Tanti NO e un NI – Arrivata nelle Marche subito dopo che nel 1992 il prof. Giovanni Carnevale aveva pubblicato sul giornale della provincia di Macerata un inserto dal titolo “San Claudio capitale Carolingia”, la studiosa tedesca ha affermato che San Claudio è stata costruita tra il 1010 e il 1040. Ha forse trovato documenti che attestano tale data? NO! Ha paragonato la sua struttura con l’edificio che un gruppo di intellettuali tedeschi afferma trovarsi nella città di Aachen? NO! Ha paragonato la pianta quadrata di San Claudio con una simile struttura a scacchiera che si trova vicino Gerico a Kirbet al Mafjar? NO! Ha paragonato la cupola chiusa a spirale del frigidarium del palazzo Hisham di Kirbet al Mafjar con la simile cupola chiusa a spirale della chiesa di San Giusto in San Maroto di Valfornace (MC)? NO! Ha paragonato la chiesa doppia di Santa Maria Maggiore di Siponto (FG) con San Claudio? NO! Ha paragonato le piante di Germigny-des-Près e di S. Claudio? NI.

Il paragone mancato – In effetti ha incluso la chiesa francese tra le sue 277 fotografie ma quando ne parla non solo inserisce quattro errori in sette righe ma, per non approfondire l’argomento e distrarre il lettore, presenta questa chiesa in due parti diverse del suo libro su San Claudio e dopo tre pagine aggiunge che Teodolfo, intimo confidente di Carlo Magno, costruisce a Germigny-des- Prés: “Una splendida villa con una cappella dedicata a San Salvatore. Pianta e prospetto del quadrato con i quattro sostegni centrali sono caratterizzati dalla croce greca iscritta… L’omogeneo compenetrarsi di quadrato e tetraconco – diversamente di quanto avviene in San Satiro a Milano – dona alla chiesa a pianta centrale il carattere di una sala.”

Absidi e pianta centrale – Pur dicendo che è una chiesa a sala, come afferma essere anche San Claudio, ripete uno degli errori precedentemente fatti, quando dice che è un tetraconco (quattro absidi): in verità la pianta di Germigny-des- Prés di absidi non ne ha quattro bensì cinque. Inoltre, sempre per sviare gli studiosi, parla genericamente di pianta centrale (ma tutto è a pianta centrale: quadrati, rettangoli, ottagoni, pentagoni, cerchi).

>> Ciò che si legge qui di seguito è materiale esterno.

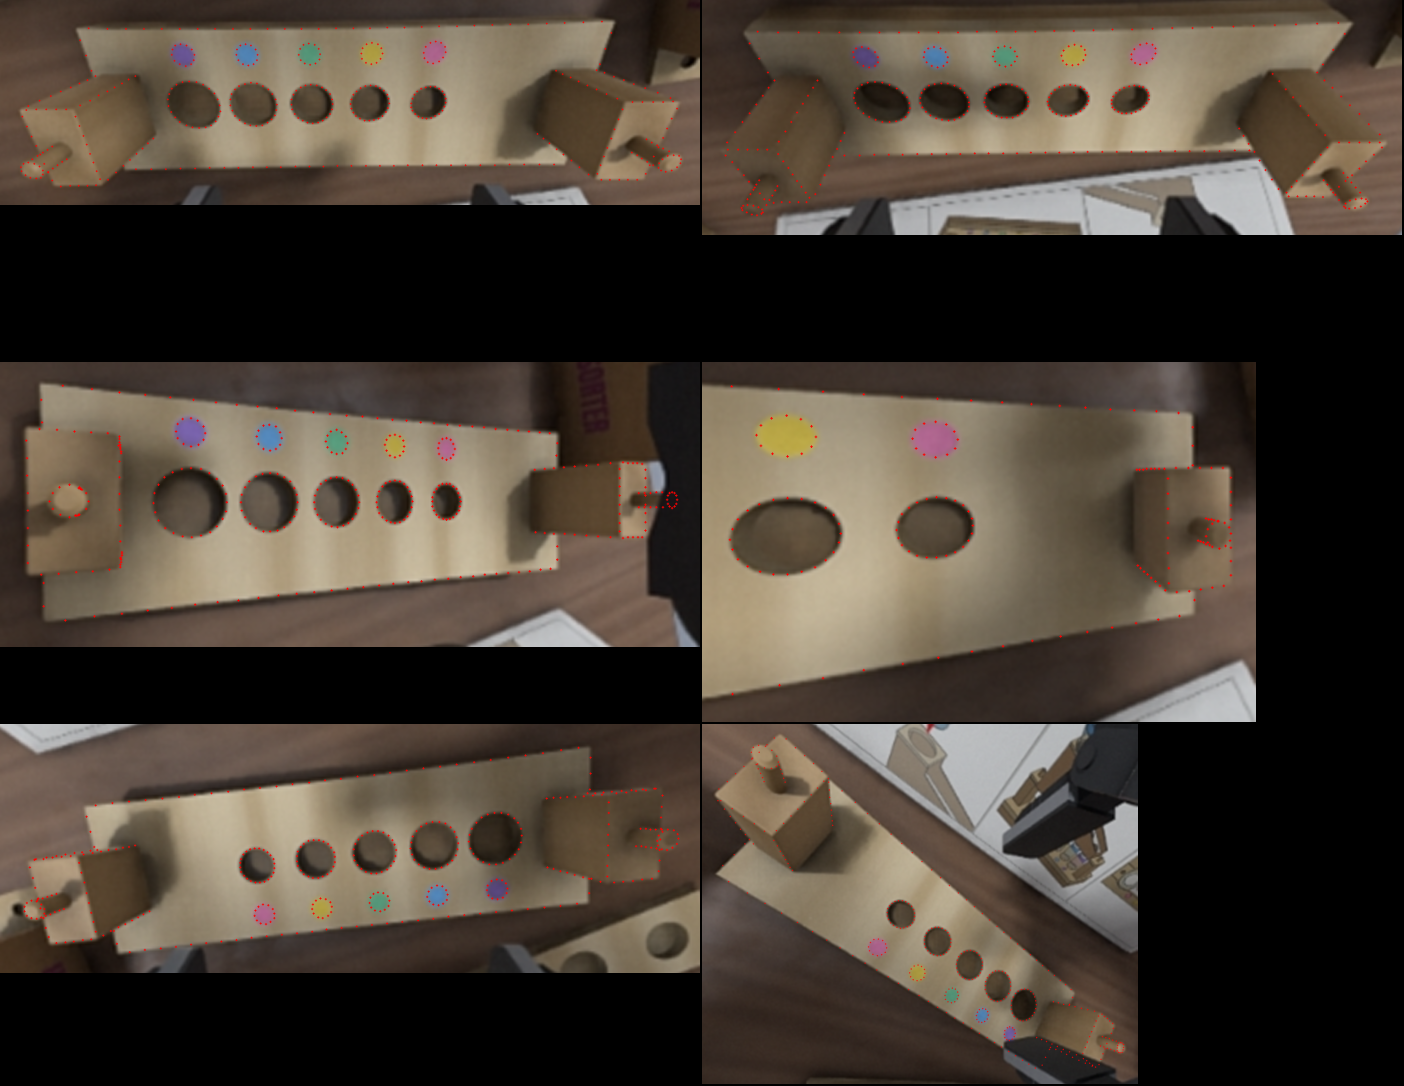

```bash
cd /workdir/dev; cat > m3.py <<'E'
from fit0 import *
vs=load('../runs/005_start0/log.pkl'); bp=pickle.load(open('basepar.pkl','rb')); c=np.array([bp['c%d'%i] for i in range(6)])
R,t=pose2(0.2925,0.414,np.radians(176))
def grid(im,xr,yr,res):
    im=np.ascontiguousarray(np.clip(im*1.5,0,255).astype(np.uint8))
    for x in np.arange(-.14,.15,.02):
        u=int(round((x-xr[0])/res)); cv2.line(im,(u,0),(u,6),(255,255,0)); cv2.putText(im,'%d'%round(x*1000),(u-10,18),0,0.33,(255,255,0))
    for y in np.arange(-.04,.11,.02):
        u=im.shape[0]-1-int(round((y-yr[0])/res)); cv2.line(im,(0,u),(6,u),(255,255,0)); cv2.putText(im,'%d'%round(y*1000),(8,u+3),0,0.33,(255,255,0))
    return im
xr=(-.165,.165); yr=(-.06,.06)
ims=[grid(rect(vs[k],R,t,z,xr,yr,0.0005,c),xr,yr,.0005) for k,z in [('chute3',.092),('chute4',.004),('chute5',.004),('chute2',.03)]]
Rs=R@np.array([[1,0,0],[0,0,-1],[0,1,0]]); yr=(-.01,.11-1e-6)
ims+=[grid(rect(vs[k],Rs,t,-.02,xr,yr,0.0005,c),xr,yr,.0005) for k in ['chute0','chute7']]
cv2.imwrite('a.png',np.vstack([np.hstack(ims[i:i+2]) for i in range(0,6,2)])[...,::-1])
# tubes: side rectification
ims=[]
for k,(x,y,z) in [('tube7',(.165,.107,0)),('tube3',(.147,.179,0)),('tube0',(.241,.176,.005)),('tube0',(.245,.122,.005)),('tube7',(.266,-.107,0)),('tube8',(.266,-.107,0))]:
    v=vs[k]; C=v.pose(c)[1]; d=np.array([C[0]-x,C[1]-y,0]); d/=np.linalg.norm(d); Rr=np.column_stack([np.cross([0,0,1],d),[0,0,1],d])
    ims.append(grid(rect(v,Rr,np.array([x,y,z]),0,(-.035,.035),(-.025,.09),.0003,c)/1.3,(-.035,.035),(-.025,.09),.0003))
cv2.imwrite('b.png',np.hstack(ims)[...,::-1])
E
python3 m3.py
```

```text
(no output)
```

La villa fantasma – H. Sahler che mette ben 971 note si guarda bene dal citare dove ha attinto l’informazione sulla splendida villa: tira là questa notizia con nonchalance, per mettere in evidenza che è splendida la villa e non la chiesa. Questa villa è stata trovata? Sono stati fatti scavi per la villa in Francia? Per quale motivo i francesi, abituati a valorizzare qualunque opera e monumento, non parlano di questa splendida villa? Anche questa è stata distrutta durante la rivoluzione francese, comprese le fondamenta? Come mai i rivoluzionari, notoriamente atei, hanno lasciato la chiesa e distrutto dalle fondamenta la villa?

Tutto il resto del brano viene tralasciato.